FOUNDED by the Phoenicians in 8BC, the Sicilian city of Palermo has since been invaded by Greeks, Romans, Goths, Saracens and Normans. In 1989 another influential visitor arrived: Pina Bausch, with her trailblazing Tanztheater Wuppertal, who created this extraordinary and demanding epic work there.

Palermo Palmero is crammed with oppositions: death and rebirth, destruction and recreation, squalor and glamour, repulsion and desire.

The curtains part to reveal a huge wall. We gaze in silence at it, the weight of expectation growing as heavy as the bricks that make up this imposing edifice. Suddenly, the entire structure collapses thunderously. A woman picks her way through the dust and rubble, and summons two men to her side. “Take my hand! Hug me!” she implores, pushing them fiercely away when they obey. The desperate indignity of her conflicted yearnings reaches a juicy climax when they pelt her with tomatoes.

This is the first of many appearances by the edible. A woman clamps a sheaf of spaghetti beneath one arm; a man’s suit is stuffed with salami. The Italianate flavour suggested by these foods is playfully conjured elsewhere, too, with sharply dressed dancers strutting or perching at café tables.
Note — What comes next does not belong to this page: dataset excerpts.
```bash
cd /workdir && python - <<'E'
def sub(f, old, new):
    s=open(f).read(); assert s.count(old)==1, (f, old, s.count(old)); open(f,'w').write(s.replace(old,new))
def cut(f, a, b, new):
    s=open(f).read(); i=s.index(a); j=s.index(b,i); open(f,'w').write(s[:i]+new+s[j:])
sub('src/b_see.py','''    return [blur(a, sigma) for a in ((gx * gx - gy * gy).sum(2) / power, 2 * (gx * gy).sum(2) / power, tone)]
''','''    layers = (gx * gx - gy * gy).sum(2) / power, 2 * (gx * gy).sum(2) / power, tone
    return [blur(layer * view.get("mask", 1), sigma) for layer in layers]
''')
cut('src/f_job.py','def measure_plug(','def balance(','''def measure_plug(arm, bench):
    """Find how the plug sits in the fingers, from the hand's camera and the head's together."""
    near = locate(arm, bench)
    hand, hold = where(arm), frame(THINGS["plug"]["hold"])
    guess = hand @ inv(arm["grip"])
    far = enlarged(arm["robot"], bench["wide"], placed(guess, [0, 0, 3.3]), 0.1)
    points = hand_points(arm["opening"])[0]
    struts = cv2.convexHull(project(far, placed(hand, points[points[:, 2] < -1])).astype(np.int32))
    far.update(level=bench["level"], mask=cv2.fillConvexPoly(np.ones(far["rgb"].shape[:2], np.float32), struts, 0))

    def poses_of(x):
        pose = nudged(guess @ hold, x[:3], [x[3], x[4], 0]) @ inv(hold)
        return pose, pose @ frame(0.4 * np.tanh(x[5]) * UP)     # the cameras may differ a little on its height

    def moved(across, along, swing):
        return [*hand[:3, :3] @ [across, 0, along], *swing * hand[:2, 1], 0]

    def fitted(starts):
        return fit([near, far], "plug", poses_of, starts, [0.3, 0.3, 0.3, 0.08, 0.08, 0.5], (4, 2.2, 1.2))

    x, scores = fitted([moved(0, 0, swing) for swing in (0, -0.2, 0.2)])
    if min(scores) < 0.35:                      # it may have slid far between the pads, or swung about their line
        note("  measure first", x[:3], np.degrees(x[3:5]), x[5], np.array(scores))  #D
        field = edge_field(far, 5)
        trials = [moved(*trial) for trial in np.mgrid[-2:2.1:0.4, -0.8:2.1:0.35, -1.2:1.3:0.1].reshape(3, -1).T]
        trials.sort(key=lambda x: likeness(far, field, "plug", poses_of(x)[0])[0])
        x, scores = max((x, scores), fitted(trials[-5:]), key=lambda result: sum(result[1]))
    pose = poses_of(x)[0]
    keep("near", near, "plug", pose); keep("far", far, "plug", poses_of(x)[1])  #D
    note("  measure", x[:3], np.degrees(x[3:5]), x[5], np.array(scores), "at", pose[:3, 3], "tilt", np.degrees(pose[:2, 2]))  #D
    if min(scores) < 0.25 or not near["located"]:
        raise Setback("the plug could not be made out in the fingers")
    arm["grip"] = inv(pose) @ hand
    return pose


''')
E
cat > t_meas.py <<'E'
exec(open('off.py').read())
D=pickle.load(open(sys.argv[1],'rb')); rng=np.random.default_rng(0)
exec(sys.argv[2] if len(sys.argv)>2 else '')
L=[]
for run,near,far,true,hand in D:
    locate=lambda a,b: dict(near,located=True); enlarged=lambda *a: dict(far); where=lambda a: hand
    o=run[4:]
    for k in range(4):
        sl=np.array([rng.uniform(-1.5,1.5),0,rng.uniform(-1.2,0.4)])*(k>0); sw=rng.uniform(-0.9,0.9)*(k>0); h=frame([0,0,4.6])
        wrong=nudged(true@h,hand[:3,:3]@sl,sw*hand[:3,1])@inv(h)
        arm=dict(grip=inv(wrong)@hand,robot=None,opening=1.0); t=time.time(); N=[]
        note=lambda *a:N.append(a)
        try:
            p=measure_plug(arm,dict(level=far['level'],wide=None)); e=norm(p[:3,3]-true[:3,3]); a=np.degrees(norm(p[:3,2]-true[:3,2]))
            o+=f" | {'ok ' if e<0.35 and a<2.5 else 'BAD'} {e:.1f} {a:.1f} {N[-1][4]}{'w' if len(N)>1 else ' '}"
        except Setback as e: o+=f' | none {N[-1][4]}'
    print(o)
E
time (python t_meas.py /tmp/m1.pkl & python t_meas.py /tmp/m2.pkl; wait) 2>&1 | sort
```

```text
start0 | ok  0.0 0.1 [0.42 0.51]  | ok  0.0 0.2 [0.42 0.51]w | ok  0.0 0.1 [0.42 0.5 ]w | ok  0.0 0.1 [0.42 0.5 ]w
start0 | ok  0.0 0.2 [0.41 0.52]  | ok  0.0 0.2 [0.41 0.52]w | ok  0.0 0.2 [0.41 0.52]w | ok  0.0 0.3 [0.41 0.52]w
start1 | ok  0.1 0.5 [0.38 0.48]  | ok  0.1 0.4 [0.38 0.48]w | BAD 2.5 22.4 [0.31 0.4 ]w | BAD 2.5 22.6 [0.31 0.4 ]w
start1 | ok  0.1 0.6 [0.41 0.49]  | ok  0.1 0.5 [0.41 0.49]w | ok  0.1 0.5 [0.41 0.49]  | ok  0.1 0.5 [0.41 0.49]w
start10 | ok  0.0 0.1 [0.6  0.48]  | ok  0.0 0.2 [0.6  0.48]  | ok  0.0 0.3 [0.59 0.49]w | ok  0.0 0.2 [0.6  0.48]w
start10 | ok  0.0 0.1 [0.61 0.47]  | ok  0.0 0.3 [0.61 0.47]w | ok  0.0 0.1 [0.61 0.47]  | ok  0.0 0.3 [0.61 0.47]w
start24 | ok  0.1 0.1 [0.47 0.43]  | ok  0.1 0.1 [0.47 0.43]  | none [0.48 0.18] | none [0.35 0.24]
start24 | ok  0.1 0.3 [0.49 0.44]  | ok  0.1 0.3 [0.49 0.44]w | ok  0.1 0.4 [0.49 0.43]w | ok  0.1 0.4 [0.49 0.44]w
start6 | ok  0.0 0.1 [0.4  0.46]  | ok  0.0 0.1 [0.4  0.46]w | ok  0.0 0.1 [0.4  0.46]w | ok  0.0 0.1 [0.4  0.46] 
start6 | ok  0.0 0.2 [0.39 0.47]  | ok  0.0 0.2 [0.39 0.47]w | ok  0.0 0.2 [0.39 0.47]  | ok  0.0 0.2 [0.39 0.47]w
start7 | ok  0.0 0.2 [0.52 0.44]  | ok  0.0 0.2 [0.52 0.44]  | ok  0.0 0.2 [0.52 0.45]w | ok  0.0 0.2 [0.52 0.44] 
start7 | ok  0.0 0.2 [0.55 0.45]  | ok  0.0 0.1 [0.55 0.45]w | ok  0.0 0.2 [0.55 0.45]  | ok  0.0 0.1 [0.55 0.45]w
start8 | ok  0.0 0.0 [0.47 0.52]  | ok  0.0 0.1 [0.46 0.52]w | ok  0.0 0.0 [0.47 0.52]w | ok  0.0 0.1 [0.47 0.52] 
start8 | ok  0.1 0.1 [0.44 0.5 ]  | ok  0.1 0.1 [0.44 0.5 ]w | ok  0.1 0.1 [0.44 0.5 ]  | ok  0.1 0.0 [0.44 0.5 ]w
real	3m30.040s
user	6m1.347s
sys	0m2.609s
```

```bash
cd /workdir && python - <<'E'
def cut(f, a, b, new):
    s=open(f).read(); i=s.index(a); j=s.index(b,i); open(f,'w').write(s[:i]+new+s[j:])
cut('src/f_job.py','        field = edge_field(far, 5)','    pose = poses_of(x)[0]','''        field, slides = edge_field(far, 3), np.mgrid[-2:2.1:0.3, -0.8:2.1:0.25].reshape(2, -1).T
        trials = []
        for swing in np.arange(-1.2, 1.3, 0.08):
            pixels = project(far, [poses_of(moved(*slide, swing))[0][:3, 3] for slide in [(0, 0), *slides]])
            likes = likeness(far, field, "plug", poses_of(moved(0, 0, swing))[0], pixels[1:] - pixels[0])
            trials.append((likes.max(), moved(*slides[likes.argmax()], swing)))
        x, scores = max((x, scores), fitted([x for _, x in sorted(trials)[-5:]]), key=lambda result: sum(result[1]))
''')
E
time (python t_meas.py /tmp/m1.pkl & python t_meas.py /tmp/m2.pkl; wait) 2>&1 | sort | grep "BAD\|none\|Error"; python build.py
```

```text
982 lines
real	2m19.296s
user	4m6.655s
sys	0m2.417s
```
But any romance is undercut. A man chases a barefoot young woman relentlessly — a lover’s game, or is she fleeing in fear? Another empties a bag full of copper coins at a woman’s feet, as if evaluating her and finding her cheap. A procession of funeral mourners scatter random objects until the stage is covered with the detritus, not just of crumbling buildings, but of past lives. It becomes a scene of modern urban decay; those insulting coins, still lying where they were flung down earlier, resemble a pool of vomit.

There’s more: religious iconography, frenzied, repetitive dances to an eclectic multinational score, juxtapositions so surreal it’s as if three different movies are colliding on one set. But ravishing though it all is to look at, it doesn’t consistently grip; you could happily walk away, surfeited, long before its three hours are up.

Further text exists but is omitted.